Moser et al. ( Reference Moser, Agrawal and Davey Smith 24 ) in their study carried out in six states of India observed 22−26 % prevalence of hypertension among men and women in rural areas and the risk was higher among those with higher secondary education and above as compared with subjects with no formal education. Studies by Reddy et al. ( Reference Reddy, Prabhakaran and Jeemon 23 ) have shown that hypertension is significantly more prevalent in the lower education group as compared with higher education group. High prevalence of hypertension among subjects with no formal education may be due to low awareness of the condition among the population and high consumption of tobacco, alcohol and smoking among this group; these findings are in contrast with the findings of the NNMB study( 15 ). The risk was also observed to be higher among overweight and obese individuals as reported by others( Reference Thankappan, Shah and Mathur 20 , Reference Moser, Agrawal and Davey Smith 24 , Reference Kinra, Bowen and Lyngdoh 25 ).
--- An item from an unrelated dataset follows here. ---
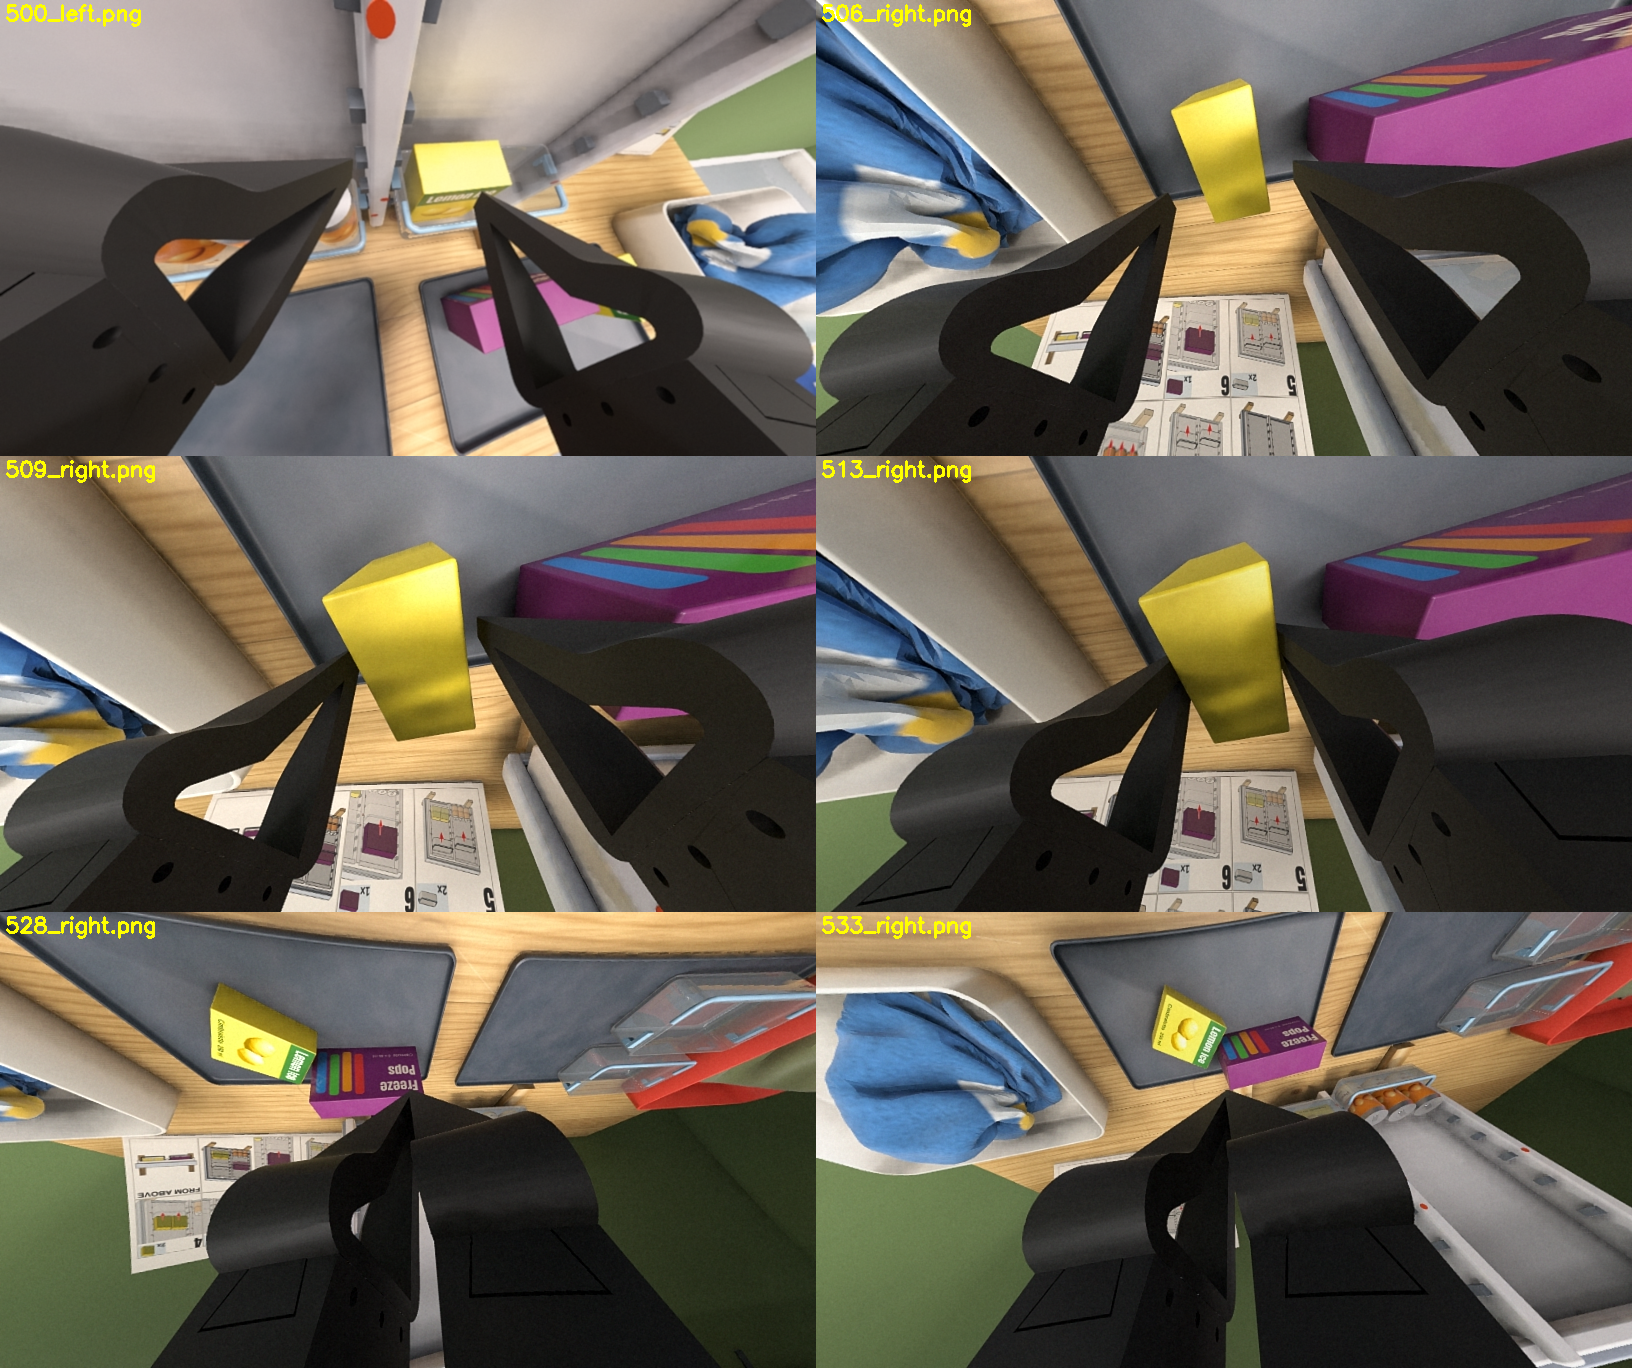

The strength of the study lies in its uniform methodology in the selection procedure and all the data were collected by a local team who were trained at a time in survey methodology by scientists from the NIN. Moreover, standard equipments were used for measuring BP, blood sugar and other variables. FBS was done only in half of the subjects covered for anthropometry, which is one of the limitations of this study, to validate the estimate of diabetes prevalence region wise.
In conclusion, the prevalence of overweight/obesity and hypertension was higher in the Southern region, whereas diabetes was higher in the South and Western regions. Factors such as increasing age, male sex, overweight/obesity and abdominal obesity were important risk factors for hypertension and diabetes. There is a need to increase awareness about the disease through appropriate information, education and communication that will help in promoting preventive measures, early diagnosis and control of these diseases.
Acknowledgements
The authors are grateful to Shri P. I. Suvrathan, Chairperson, and Shri V. N. Gaur, CEO, Food Safety and Standards Authority of India, Ministry of Health and Family Welfare, Government of India, for commissioning and financial support. The authors are also thankful to V. M. Katoch, Director General and Secretary, Department of Health Research, Ministry of Health and Family Welfare, Government of India, for his support and encouragement. The authors are also thankful to our ex-director, Sesikeran, for his valuable support and guidance during the survey. The authors are thankful to all regional coordinators, project and technical, administrative, secretarial and supportive staff of the Food and Drug Toxicology Research Centre (FDTRC) and Division of Community Studies, NIN, Indian Council of Medical Research, Hyderabad. The authors are also thankful to the field staff involved in data collection and also the participants involved in this study.
The study was financially supported by the Food Safety and Standards Authority of India, Ministry of Health and Family Welfare, Government of India.
I. I. M. prepared the manuscript, M. V. V. R. carried out data analyses. All others were involved in study design, supervision and report writing.
The authors declare that there are no conflicts of interest.